Ein weiterer Einflussfaktor ist die größere Differenzierung zwischen den Zivilisationen. Jede Zivilisation hat deutliche Stärken, die völlig unterschiedliche Spielweisen erlauben. Während dies in der Vergangenheit eher nur ein Bonus war, sind diese Vorteile im neuen Teil wesentlich stärker ausgeprägt. Da ist es auch keine Schande, dass die Anzahl der Zivilisationen deutlich geschrumpft ist. Zugleich bergen spätere Erweiterungen dadurch das Potenzial, mit neuen Zivilisationen völlig neue Spielstile zu implementieren. Die letzten Erweiterungen von Age of Empires II haben diesen Schritt bereits angedeutet, in Age of Empires IV fällt er jedoch umso deutlicher aus. Abgerundet wird dieses Bild durch deutlich mehr Spezialeinheiten.

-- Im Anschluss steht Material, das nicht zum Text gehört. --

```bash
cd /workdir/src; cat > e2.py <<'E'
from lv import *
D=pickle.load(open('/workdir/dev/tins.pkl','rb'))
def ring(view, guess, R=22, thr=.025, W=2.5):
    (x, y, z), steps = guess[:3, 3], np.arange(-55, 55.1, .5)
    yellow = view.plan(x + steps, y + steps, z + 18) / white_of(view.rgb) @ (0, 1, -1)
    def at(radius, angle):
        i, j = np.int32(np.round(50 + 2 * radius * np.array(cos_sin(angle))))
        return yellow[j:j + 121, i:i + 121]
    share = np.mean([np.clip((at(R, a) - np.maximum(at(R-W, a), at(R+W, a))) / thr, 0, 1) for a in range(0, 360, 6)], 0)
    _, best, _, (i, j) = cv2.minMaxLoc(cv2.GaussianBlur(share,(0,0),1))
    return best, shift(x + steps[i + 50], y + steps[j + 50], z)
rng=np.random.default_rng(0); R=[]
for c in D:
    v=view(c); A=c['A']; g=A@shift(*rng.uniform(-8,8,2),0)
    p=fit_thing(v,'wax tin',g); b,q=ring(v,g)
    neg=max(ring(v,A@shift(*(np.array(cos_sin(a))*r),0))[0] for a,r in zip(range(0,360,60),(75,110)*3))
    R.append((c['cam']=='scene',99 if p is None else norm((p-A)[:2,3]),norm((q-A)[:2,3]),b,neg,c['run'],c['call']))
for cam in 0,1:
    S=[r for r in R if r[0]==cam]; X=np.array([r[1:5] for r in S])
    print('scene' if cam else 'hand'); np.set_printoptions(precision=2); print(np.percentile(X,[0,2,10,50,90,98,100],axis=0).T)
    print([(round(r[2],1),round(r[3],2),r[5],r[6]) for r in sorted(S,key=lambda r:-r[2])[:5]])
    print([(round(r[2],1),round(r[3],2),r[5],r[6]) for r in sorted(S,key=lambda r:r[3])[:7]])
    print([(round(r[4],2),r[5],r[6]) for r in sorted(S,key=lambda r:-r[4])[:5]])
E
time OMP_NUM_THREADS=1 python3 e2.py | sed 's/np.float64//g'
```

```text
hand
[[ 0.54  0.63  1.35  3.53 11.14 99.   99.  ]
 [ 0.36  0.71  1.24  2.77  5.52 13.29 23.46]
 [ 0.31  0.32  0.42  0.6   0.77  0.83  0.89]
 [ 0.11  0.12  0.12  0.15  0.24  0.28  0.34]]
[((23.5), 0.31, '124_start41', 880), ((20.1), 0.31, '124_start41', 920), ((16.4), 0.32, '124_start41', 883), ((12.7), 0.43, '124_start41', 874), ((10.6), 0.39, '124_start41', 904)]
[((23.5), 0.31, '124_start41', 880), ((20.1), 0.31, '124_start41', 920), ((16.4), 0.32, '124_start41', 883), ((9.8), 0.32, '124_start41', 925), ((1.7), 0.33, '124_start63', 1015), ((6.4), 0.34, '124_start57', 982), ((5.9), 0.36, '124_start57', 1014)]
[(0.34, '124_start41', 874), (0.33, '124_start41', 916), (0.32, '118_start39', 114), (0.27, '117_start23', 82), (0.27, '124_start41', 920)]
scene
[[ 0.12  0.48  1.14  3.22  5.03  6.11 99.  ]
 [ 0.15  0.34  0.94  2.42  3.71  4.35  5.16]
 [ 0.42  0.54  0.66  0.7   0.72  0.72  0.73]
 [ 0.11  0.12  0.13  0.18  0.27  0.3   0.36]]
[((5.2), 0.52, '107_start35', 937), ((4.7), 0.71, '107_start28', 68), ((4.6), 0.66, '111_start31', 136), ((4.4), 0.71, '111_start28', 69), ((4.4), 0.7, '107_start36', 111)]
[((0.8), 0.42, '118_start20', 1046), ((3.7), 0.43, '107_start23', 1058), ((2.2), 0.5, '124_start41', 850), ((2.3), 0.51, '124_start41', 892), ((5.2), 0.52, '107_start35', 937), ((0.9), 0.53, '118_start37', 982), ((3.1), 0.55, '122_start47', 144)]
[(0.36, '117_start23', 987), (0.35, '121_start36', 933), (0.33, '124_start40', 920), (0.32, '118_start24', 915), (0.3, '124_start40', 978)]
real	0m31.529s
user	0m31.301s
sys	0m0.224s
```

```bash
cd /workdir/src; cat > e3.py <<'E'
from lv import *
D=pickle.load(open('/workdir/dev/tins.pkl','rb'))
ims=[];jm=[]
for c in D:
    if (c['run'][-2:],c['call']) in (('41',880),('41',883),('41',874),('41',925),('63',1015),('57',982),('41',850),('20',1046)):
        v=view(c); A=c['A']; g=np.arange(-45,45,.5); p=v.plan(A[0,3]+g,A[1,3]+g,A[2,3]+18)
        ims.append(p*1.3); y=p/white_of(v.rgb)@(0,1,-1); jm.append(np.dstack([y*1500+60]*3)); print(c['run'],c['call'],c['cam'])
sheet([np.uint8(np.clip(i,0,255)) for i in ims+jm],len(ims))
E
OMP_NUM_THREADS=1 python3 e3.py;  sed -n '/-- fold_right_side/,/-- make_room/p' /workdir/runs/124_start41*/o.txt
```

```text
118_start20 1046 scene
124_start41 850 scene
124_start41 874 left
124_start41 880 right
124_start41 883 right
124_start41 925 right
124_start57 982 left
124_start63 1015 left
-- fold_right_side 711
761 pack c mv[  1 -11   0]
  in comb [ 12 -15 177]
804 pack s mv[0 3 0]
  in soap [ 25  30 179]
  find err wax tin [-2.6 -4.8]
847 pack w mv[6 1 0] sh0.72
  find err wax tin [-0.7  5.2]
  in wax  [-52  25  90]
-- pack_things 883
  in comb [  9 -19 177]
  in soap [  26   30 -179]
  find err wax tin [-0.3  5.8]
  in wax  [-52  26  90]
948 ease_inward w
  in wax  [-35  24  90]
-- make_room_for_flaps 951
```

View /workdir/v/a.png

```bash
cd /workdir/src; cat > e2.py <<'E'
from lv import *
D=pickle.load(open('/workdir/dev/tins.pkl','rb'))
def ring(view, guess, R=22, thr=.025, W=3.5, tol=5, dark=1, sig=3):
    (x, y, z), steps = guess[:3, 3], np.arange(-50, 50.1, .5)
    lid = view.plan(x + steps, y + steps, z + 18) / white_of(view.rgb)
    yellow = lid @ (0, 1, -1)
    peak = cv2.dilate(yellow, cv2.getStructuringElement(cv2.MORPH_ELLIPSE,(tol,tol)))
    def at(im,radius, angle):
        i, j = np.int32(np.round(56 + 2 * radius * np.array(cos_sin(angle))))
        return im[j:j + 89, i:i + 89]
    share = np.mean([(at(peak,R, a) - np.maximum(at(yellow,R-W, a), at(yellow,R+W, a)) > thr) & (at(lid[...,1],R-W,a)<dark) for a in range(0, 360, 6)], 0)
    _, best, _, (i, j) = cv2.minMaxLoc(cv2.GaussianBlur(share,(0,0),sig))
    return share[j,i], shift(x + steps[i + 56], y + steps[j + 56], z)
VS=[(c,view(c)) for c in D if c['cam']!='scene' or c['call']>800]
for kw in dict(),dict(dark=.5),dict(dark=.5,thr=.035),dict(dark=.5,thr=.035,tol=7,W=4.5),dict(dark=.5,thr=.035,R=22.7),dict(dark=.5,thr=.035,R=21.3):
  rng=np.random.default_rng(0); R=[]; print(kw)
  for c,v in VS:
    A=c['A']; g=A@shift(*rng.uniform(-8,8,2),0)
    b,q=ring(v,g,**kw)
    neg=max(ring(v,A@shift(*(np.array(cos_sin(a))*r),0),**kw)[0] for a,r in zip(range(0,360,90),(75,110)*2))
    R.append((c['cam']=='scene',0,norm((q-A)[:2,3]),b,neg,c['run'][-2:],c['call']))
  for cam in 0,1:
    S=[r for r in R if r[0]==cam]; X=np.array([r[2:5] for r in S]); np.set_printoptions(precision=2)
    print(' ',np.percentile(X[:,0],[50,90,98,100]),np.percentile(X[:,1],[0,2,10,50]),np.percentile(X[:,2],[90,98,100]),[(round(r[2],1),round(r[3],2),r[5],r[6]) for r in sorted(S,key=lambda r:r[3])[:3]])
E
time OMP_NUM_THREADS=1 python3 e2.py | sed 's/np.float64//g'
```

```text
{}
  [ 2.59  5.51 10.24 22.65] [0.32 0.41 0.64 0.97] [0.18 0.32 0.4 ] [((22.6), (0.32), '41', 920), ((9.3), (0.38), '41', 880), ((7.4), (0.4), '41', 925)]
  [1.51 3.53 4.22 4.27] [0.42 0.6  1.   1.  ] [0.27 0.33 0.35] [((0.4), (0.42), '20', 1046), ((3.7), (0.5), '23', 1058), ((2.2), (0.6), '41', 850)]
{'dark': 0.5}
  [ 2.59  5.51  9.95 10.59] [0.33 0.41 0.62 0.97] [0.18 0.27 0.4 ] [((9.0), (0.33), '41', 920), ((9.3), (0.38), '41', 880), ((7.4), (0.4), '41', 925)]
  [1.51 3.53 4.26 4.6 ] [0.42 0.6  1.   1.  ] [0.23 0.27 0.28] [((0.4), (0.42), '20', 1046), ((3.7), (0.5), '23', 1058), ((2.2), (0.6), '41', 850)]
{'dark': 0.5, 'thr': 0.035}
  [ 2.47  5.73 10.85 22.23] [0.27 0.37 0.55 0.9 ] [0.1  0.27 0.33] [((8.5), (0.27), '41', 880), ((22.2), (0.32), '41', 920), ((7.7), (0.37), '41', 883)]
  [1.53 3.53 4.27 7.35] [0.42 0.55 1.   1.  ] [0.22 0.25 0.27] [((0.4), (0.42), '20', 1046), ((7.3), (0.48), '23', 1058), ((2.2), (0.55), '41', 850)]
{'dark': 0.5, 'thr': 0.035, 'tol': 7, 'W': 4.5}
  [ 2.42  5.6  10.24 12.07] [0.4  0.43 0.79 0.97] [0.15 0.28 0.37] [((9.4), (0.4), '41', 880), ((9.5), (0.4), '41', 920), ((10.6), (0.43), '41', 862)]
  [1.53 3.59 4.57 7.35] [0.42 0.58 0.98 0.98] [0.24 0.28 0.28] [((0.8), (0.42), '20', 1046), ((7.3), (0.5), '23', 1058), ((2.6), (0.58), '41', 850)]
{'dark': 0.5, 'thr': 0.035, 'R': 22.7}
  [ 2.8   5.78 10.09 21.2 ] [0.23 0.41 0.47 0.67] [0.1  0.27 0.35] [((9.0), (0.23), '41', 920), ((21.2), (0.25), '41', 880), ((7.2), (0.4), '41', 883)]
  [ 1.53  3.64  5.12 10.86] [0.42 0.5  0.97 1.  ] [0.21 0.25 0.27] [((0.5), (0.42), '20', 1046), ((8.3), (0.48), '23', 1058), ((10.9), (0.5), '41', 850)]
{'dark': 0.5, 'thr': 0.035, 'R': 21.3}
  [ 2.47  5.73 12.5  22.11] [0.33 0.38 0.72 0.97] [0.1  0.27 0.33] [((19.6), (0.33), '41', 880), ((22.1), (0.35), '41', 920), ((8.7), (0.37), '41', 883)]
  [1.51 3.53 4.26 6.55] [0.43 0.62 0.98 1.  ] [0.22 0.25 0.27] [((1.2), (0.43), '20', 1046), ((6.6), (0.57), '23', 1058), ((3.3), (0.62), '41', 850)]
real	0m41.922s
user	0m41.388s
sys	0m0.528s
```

Technischer Fortschritt mit Baustellen

Etwas, dass mich völlig unerwartet vom Hocker gehauen hat, ist das Sounddesign des Spiels. Ich habe noch kein Strategiespiel erlaubt, welches so eine starke Tonkulisse aufbaut. Schwächeln hingegen tut die Optik. Wobei man die als zweckmäßig bezeichnen kann. Die Reduzierung an Details im Vergleich zu Teil 3 lässt das Spiel sauberer erscheinen und tatsächlich spielt es sich selbst über längere Zeit sehr angenehm. Trotz der noch unberechenbaren Performanceeinbrüche. Die größten technischen Schwächen verbergen sich tatsächlich im User Interface und der KI – und diese Schwächen können entscheidend für den Erfolg des finalen Spiels sein.

Im User Interface sind Steuerung und Aufbau der Karte einfach nicht mehr zeitgemäß. Darüber hinaus sind die Ressourcen außerhalb des Blicks des Spielers unten links versteckt. Das Baumenü bekommt, obwohl auf zeitgemäße Symbole reduziert, viel zu viel Aufmerksamkeit in der Mitte des Bildschirms. Die Auswahl einzelner Einheiten aus einer Selektion an Truppen ist ebenso wenig möglich wie das Nachvollziehen der Befehlsketten. Erteilt ihr einer Einheit per Shift mehrere Befehle, könnt ihr nur raten, welche das waren. Darin verbergen sich viele kleine Probleme, die teilweise jedoch große Auswirkungen auf das Spielgefühl haben. Dazu gehören auch die fehlenden Hotkeys und weitere Faktoren, welche die Übersicht und Kontrolle über den Spielfluss negativ beeinflussen.

Ebenso wenig nachvollziehbar ist in Teilen das Verhalten der KI. Diese wirkt bei den Truppen nicht mehr zeitgemäß und wie eine Zeitreise zurück ins Jahr 1998. Und damit ist nicht Retro im positiven Sinne gemeint. Die Dorfbewohner scheinen hingegen noch eine Nummer dümmer geworden zu sein. Tun sie sich doch beispielsweise mit der Zuordnung zu Feldern schwerer als bei der Definitive Edition von Teil 2. Hier ist eher ein Rückschritt zu verspüren, und zwar ein deutlicher. Viele dieser Probleme wurden in den letzten zwei Jahren aus der Definitive Edition von Age of Empires II rausgepatcht und sind nun bei einem Teil 4 auf einmal wieder da? Hier muss zum Release hin noch einiges geschehen.

Fazit:

Trotz der technischen Probleme des Stresstests ist noch etwas Zeit bis zum Release. Am 28. Oktober werden wir dann sehen, ob das komplette Spielerlebnis es ins Jahr 2021 schafft oder die Entwickler ein wenig zu nah an Age of Empires II bleiben wollen. Ihr merkt schon, ich vergleiche hier viel mit einem mehr als 20 Jahre alten Titel. Doch die Aktivität der Community rund um den Titel sollte schon lange belegt haben, wie viele damals richtig gemacht wurde. Umso größer sind die Fußstapfen, die der vierte Teil auszufüllen hat. Bisher deutet alles darauf hin, dass die konsequenten und sinnvollen Veränderungen an der Formel den Spagat zwischen zeitgemäßem, aber doch klassischem Age of Empires-Erlebnis schaffen können.